Dolabellam a te gaudeo primum laudari, deinde etiam amari; nam ea, quae speras Tulliae meae prudentia temperari posse, scio cui tuae epistulae respondeant. quid, si meam legas, quam ego tum ex tuis litteris misi ad Appium? sed quid agas? sic vivitur. quod actum est, di adprobent. spero fore iucundum generum nobis, multumque in eo tua nos humanitas adiuvabit.
The commonwealth troubles me greatly. I favour Curio; I want Caesar to come off honourably; for Pompey I am willing to die; but for all that nothing is dearer to me than the commonwealth itself — in which you do not parade yourself overmuch: for you seem to me to be torn this way and that, because you are both a good citizen and a good friend.
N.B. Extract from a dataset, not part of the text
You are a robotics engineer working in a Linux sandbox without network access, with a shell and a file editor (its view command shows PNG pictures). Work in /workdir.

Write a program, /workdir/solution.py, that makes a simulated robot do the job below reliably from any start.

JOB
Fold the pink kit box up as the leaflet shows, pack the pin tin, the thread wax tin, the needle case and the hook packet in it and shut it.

res publica me valde sollicitat. faveo Curioni, Caesarem honestum esse cupio, pro Pompeio emori possum; sed tamen ipsa re publica nihil mihi est carius, in qua tu non valde te iactas; districtus enim mihi videris esse, quod et bonus civis et bonus amicus es.
On my departure from the province, I have set the quaestor, Coelius, in charge of it. “A boy?” you say. But a quaestor; but a young man of noble family; but as nearly all do. There was no one of higher rank to set over it: Pomptinus had left long before; from my brother Quintus it could not be obtained; and even had I left him, ill-wishers would say that I had not in plain fact stepped down from the province after a year, as the Senate had wished, since I had left another self behind. Perhaps they would add this besides: that the Senate had wished men to be set in charge of provinces who had never been so before, whereas my brother had had charge of Asia for three years. As it is, I am not troubled now; had I left my brother, I should fear everything. Lastly — not so much of my own motion as on the example of the two most powerful men in the state, who have embraced all the Cassii and Antonii — I wished, in the case of a young man, not so much to attract him to me as to take care not to alienate him. This decision of mine you must approve, for it cannot now be changed. About Ocella you had written me too little to be clear, and it was not in the dispatches. Your own doings are so well known that even on the far side of the Taurus there has been news of the Matrinius business. As for me, unless the etesian winds delay me at all, I shall, I hope, see you very soon.
ego de provincia decedens quaestorem Coelium praeposui provinciae. ’ puerum?’ inquis. at quaestorem, at nobilem adulescentem, at omnium fere exemplo. neque erat superiore honore usus, quem praeficerem. Pomptinus multo ante discesserat; a Quinto fratre impetrari non poterat; quem tamen si reliquissem, dicerent iniqui non me plane post annum, ut senatus voluisset, de provincia decessisse, quoniam alterum me reliquissem. fortasse etiam illud adderent, senatum eos voluisse provinciis praeesse, qui antea non praefuissent, fratrem meum triennium Asiae praefuisse. denique nunc sollicitus non sum; si fratrem reliquissem, omnia timerem. postremo non tam mea sponte quam potentissimorum duorum exemplo, qui omnis Cassios Antoniosque complexi sunt, hominem adulescentem non tam allicere volui quam alienare nolui. hoc tu meum consilium laudes necessest, mutari enim non potest. de Ocella parum ad me plane scripseras et in actis non erat. tuae res gestae ita notae sunt, ut trans montem Taurum etiam de Matrinio sit auditum. ego, nisi quid me etesiae morabuntur, celeriter, ut spero, vos videbo.